Economie

Rapport : L’Afrique subit la plus forte transformation du financement chinois

Le rôle de la Chine en tant que principal bailleur de fonds des pays en développement a connu une évolution spectaculaire au cours de la dernière décennie. Selon une analyse publiée par l’Initiative OneData, les nouveaux prêts aux pays pauvres ont chuté tandis que les remboursements de la dette continuent d’augmenter. Le premier rapport de l’Initiative OneData conclut que de nombreux pays à revenu faible et intermédiaire, notamment en Afrique, transfèrent désormais davantage de fonds à la Chine pour le service de leur dette qu’ils n’en reçoivent en nouveaux financements de la deuxième économie mondiale.

Cette évolution coïncide avec une forte hausse des financements nets des institutions multilatérales, qui sont devenues la principale source de financement du développement à l’échelle mondiale, une fois pris en compte le service de la dette. L’analyse a révélé que les institutions financières multilatérales ont augmenté leurs financements nets de 124 % au cours de la dernière décennie et représentent désormais 56 % des flux nets, soit l’équivalent de 379 milliards de dollars américains entre 2020 et 2024. « La baisse des entrées de capitaux, conjuguée au remboursement continu des prêts antérieurs de la Chine, explique les sorties de capitaux », a déclaré David McNair, PDG de ONE Data.

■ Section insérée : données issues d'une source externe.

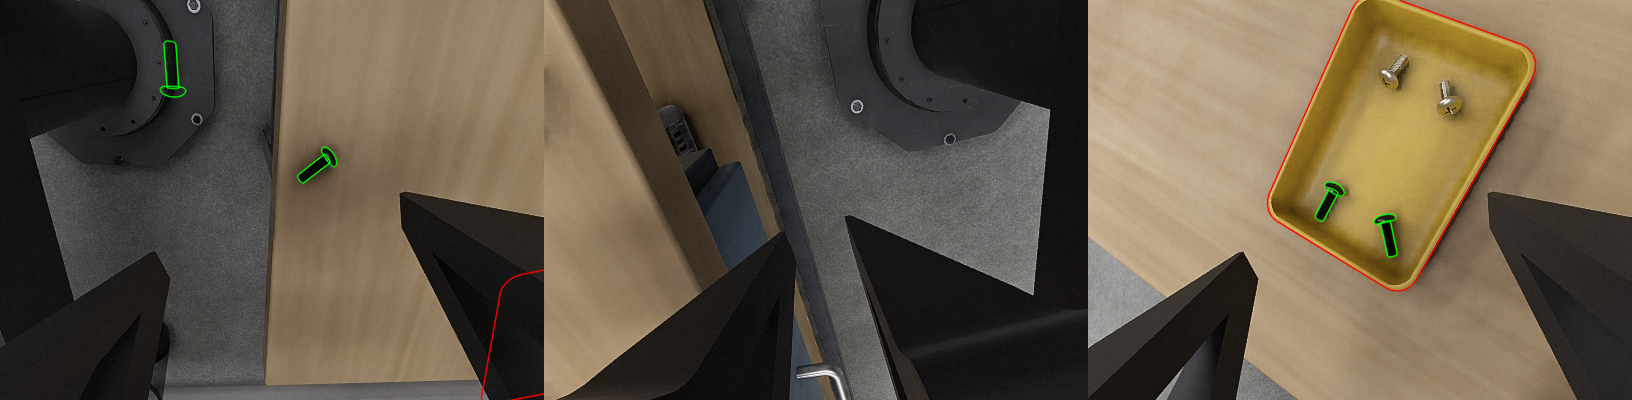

L’Afrique a connu la baisse la plus marquée des financements chinois, les entrées de capitaux en provenance de Chine passant de 30 milliards de dollars à 22 milliards de dollars, soit une différence de 52 milliards de dollars. Sur la période 2020-2024, la plus récente pour laquelle des données sont disponibles, l’Afrique a été la plus durement touchée, les 30 milliards de dollars d’entrées de capitaux enregistrés entre 2015 et 2019 se transformant en une sortie de 22 milliards de dollars. Les données ne tiennent pas compte des réductions entrées en vigueur en 2025. La fermeture de l’Agence américaine pour le développement international (USAID) l’an dernier et la réduction des allocations d’autres pays développés ont affecté négativement les économies en développement, notamment en Afrique. McNair a déclaré que les données de 2025, une fois disponibles, devraient révéler une baisse significative des flux d’aide publique au développement.